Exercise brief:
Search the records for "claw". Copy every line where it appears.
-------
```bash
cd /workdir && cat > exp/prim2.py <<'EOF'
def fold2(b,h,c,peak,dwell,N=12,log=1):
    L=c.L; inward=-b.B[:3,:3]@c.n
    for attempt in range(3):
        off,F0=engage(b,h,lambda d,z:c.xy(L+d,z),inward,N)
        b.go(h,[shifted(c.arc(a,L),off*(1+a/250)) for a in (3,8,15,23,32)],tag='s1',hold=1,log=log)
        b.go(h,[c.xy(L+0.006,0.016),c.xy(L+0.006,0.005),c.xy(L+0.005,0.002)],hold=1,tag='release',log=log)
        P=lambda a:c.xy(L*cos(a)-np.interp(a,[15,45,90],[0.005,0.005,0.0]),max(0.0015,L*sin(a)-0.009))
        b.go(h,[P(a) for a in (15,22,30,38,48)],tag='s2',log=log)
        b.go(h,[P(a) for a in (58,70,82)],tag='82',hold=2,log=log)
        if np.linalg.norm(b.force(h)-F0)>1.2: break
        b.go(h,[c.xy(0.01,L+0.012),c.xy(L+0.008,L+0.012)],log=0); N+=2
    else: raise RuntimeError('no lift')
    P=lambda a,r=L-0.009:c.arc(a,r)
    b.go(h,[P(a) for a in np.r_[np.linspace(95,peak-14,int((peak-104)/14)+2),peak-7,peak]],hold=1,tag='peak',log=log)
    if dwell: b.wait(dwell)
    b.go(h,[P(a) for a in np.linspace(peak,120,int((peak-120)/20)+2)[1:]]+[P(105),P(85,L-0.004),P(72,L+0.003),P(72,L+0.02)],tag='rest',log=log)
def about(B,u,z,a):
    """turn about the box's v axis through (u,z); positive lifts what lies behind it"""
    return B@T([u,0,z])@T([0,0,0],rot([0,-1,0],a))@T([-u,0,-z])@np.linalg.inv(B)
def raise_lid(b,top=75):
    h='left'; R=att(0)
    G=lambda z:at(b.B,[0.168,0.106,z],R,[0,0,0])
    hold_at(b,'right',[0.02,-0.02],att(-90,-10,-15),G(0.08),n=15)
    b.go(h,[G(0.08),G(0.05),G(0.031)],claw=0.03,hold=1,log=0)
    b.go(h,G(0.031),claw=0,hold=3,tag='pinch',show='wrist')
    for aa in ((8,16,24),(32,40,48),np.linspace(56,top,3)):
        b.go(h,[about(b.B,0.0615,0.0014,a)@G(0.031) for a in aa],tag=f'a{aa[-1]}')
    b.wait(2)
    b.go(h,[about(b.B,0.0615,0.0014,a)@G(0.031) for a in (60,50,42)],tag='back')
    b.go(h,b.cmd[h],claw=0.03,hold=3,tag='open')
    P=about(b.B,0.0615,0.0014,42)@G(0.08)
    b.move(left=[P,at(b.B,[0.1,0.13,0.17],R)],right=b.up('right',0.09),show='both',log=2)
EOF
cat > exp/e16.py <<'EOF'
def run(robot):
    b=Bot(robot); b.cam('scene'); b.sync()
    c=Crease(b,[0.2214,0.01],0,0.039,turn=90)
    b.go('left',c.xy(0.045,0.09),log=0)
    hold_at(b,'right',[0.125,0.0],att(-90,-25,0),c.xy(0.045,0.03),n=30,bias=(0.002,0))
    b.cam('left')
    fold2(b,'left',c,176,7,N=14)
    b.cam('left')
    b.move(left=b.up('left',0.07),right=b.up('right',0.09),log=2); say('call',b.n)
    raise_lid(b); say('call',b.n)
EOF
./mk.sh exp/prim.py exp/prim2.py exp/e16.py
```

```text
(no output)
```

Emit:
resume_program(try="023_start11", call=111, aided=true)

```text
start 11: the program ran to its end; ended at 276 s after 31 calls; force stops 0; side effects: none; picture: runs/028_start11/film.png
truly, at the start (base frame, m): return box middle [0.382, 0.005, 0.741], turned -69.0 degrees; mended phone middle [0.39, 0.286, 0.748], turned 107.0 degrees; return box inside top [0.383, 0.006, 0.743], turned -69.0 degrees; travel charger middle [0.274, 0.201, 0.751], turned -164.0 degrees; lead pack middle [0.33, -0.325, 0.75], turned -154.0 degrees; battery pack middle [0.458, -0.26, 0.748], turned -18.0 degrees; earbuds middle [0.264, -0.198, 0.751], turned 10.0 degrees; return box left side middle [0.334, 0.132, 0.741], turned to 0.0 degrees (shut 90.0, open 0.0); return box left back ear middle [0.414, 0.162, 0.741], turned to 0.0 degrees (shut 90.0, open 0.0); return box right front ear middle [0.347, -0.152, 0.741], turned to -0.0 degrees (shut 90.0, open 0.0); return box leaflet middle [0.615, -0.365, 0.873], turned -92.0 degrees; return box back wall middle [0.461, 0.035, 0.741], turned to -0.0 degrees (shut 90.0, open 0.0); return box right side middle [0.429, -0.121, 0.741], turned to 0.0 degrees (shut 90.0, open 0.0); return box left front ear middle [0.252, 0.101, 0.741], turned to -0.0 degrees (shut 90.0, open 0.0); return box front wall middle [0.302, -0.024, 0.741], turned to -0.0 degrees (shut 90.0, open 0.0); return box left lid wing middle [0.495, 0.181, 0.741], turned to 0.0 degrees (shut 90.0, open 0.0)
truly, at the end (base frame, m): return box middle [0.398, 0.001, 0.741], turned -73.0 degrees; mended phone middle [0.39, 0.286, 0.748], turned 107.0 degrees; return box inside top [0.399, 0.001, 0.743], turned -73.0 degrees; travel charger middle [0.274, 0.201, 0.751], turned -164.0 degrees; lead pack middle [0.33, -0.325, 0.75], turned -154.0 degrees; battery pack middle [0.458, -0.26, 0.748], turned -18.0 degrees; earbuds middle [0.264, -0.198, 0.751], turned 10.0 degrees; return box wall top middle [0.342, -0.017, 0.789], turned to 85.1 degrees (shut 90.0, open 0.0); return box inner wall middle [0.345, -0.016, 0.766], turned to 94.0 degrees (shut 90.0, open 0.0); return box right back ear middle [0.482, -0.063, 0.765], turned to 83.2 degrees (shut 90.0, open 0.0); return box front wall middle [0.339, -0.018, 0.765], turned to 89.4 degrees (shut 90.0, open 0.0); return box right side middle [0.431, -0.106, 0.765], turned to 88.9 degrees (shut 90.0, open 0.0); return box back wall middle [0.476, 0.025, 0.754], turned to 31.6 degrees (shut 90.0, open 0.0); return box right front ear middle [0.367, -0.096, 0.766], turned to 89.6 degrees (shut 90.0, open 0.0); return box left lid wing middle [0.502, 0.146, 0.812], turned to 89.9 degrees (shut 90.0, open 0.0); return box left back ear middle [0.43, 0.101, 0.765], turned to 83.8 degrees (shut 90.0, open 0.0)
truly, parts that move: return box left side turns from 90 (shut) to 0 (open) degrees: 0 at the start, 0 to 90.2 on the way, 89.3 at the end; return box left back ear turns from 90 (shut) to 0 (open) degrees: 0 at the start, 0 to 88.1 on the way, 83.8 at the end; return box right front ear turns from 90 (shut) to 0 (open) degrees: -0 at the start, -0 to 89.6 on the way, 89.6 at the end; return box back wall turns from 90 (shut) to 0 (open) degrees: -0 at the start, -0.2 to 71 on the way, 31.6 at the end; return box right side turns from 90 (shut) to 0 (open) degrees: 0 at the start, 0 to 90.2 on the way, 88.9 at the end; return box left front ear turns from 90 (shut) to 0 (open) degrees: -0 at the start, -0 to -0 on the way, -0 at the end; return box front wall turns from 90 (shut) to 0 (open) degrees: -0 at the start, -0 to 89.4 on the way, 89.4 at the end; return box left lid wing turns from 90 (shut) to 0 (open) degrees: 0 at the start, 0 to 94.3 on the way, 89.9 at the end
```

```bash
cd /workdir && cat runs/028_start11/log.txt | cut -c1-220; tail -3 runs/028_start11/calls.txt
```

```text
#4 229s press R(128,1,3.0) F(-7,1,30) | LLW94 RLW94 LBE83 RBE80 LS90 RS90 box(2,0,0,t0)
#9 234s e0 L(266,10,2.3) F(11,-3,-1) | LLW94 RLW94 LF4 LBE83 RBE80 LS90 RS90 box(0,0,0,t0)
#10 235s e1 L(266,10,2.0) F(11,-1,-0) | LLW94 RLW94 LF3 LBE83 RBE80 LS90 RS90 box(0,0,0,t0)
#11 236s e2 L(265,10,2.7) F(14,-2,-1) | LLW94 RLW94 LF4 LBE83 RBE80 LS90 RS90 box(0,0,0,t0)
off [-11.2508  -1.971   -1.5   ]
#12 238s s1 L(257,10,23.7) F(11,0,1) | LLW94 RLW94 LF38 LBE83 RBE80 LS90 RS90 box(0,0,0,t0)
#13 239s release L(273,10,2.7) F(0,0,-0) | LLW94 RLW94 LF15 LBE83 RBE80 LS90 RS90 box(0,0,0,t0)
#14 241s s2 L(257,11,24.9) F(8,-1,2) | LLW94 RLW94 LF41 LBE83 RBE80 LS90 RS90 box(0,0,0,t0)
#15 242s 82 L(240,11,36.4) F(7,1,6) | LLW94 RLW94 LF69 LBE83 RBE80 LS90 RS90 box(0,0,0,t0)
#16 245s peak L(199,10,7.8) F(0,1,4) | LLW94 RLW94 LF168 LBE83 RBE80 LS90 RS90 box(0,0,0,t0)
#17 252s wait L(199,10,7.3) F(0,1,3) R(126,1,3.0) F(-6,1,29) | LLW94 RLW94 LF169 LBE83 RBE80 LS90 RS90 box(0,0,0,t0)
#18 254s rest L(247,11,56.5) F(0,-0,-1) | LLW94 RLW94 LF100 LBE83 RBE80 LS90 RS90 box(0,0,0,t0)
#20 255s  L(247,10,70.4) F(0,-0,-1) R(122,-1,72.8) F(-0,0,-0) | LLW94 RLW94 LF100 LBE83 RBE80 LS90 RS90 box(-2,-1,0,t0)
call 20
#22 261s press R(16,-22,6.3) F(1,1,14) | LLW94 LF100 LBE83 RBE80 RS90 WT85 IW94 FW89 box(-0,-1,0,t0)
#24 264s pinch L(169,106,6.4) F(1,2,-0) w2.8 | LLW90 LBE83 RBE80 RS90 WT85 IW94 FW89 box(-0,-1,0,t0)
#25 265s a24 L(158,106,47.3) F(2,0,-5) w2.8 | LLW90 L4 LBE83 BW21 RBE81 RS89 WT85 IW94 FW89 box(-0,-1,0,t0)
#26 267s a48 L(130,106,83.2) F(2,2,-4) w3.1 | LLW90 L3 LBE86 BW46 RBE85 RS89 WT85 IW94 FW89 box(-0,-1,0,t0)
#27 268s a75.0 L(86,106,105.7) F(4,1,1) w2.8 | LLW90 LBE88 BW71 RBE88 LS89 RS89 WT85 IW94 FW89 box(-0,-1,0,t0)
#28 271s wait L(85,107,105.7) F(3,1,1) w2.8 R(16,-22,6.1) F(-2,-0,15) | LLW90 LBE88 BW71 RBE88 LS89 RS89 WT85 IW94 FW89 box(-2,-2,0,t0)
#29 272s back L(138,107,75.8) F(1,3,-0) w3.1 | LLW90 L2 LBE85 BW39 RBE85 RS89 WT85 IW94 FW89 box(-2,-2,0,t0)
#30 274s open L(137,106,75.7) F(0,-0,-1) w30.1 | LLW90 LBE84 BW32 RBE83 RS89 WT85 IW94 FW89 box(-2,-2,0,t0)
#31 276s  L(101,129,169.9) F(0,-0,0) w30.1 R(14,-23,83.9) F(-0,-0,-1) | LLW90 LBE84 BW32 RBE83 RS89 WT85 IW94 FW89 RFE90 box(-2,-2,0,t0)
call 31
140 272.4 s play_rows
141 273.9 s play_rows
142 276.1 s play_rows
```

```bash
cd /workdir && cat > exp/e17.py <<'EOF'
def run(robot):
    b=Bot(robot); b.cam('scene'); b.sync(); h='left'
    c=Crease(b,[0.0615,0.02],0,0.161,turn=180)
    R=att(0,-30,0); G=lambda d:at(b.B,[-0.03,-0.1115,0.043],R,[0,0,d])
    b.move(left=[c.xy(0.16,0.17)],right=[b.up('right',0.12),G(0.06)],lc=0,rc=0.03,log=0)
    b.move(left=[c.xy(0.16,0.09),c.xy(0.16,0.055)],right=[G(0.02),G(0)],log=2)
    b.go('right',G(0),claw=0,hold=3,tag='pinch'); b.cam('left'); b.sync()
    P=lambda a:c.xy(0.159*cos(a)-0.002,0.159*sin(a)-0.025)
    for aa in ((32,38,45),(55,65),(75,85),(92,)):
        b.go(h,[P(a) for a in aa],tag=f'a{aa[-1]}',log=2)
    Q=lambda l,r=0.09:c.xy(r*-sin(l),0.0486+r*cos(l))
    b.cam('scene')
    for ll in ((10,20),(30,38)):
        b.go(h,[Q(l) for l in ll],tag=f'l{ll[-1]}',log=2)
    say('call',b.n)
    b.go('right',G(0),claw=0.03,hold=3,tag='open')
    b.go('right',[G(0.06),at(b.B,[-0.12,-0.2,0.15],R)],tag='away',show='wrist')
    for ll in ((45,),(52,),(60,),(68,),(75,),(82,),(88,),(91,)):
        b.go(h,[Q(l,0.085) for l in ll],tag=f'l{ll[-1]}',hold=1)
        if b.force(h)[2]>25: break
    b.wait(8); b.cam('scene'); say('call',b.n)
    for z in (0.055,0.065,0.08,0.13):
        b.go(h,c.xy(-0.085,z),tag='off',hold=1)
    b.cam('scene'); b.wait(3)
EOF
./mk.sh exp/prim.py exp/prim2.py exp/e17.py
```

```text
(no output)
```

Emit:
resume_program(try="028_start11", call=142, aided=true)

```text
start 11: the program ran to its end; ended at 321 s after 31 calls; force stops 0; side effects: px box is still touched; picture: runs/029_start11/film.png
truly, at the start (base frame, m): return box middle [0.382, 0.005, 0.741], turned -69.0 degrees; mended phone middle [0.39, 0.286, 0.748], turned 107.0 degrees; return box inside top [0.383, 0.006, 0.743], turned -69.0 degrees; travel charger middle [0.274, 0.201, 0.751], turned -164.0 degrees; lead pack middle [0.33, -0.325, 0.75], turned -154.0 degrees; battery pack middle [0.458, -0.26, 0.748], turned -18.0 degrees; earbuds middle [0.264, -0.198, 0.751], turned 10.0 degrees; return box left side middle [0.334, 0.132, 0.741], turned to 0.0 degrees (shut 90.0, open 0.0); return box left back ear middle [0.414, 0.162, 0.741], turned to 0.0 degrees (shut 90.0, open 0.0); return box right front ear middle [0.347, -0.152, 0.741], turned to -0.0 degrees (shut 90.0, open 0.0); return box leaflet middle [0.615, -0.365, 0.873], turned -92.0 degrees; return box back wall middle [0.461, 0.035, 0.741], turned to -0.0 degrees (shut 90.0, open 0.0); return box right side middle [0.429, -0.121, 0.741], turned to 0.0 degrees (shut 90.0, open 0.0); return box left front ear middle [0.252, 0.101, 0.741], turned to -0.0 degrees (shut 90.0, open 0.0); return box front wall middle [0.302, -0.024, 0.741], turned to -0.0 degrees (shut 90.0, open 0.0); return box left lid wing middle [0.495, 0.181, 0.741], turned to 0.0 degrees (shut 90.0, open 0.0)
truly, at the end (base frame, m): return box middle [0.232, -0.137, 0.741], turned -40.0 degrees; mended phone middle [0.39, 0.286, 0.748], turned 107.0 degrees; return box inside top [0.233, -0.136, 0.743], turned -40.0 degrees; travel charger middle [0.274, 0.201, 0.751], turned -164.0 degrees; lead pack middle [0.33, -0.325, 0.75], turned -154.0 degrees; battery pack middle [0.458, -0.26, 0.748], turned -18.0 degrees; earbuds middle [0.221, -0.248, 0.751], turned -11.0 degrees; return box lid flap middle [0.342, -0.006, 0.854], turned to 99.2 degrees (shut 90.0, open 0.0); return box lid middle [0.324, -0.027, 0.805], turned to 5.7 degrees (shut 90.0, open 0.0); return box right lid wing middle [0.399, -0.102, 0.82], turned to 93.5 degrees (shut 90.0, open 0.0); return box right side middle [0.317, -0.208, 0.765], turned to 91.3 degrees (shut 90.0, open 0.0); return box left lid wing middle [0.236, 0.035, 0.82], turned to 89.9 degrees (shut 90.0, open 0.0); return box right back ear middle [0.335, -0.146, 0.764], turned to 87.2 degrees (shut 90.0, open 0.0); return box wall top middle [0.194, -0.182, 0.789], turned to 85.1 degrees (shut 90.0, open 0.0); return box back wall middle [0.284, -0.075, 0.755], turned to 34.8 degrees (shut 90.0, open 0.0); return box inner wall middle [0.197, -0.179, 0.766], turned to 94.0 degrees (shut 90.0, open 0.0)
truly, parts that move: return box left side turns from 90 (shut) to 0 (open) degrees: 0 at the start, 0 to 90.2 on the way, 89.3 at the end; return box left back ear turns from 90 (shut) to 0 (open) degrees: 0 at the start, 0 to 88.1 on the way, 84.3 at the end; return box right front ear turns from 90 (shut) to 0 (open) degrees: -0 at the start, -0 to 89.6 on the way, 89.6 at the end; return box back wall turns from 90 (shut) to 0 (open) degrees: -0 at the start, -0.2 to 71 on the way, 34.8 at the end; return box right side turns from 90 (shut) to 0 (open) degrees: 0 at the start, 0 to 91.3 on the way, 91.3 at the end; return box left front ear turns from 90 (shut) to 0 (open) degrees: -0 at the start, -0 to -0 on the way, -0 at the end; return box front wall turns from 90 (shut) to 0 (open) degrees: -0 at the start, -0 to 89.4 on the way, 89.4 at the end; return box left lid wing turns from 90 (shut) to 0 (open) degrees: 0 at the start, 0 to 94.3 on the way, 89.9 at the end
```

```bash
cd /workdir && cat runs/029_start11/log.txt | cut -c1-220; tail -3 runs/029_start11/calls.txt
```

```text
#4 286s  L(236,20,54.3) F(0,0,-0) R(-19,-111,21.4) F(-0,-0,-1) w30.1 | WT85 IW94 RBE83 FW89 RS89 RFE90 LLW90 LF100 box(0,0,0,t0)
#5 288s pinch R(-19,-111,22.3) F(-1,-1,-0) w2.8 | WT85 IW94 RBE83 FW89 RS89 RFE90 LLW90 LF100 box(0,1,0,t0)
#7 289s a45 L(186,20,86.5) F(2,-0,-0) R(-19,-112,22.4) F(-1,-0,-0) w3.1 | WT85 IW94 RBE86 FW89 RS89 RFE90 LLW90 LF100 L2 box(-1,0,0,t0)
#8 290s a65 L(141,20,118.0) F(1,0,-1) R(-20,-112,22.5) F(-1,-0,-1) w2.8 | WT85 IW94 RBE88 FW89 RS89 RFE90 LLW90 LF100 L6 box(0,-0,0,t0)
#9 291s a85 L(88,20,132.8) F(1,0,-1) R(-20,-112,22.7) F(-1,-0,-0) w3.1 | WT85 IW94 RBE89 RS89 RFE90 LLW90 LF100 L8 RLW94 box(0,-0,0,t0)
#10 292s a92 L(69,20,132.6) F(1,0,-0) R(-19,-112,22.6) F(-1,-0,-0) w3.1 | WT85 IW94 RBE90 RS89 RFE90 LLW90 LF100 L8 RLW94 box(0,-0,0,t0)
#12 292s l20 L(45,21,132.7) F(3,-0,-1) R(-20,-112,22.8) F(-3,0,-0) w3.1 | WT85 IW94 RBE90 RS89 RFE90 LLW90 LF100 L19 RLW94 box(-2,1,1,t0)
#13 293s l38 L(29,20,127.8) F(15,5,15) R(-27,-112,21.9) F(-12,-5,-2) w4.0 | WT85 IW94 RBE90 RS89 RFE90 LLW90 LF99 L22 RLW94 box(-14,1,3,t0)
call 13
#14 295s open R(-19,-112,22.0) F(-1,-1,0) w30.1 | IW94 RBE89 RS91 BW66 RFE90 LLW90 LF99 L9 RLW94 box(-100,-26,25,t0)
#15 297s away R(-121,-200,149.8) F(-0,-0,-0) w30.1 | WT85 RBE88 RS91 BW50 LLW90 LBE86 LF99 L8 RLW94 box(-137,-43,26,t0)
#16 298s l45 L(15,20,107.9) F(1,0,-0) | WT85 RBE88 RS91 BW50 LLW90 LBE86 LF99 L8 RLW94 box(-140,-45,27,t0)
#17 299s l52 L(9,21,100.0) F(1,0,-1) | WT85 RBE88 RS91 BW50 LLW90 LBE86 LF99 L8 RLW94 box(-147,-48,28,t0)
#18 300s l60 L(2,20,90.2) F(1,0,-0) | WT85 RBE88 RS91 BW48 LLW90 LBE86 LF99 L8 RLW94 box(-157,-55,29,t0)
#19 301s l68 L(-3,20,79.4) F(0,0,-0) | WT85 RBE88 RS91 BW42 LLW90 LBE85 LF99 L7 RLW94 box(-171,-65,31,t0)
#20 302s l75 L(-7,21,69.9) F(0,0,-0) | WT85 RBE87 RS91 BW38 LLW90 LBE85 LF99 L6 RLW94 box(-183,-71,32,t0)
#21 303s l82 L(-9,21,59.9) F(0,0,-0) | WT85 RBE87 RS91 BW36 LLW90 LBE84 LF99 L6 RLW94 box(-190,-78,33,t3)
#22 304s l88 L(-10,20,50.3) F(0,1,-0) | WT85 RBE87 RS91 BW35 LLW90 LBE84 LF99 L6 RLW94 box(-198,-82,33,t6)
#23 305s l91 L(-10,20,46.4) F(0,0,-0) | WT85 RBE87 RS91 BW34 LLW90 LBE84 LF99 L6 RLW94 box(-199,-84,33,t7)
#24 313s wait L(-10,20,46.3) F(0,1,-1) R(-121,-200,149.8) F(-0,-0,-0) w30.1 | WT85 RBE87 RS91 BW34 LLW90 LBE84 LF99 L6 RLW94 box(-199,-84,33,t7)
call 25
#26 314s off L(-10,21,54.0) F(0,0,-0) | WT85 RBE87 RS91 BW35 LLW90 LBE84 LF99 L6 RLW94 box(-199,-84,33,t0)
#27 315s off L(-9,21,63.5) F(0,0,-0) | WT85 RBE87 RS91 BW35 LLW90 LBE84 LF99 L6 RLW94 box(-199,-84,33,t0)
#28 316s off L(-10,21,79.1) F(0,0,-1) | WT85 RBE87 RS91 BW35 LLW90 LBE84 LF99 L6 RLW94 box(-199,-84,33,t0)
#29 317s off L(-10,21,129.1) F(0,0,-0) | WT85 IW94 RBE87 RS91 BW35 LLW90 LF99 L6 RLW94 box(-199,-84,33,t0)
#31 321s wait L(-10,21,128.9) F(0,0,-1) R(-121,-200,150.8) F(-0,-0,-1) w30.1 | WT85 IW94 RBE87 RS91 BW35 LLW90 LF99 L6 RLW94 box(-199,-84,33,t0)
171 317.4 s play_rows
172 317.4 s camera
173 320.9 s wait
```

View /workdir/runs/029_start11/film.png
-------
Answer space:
    b.go(h,[G(0.08),G(0.05),G(0.031)],claw=0.03,hold=1,log=0)
    b.go(h,G(0.031),claw=0,hold=3,tag='pinch',show='wrist')
    b.go(h,b.cmd[h],claw=0.03,hold=3,tag='open')
    b.go('right',G(0),claw=0,hold=3,tag='pinch'); b.cam('left'); b.sync()
    b.go('right',G(0),claw=0.03,hold=3,tag='open')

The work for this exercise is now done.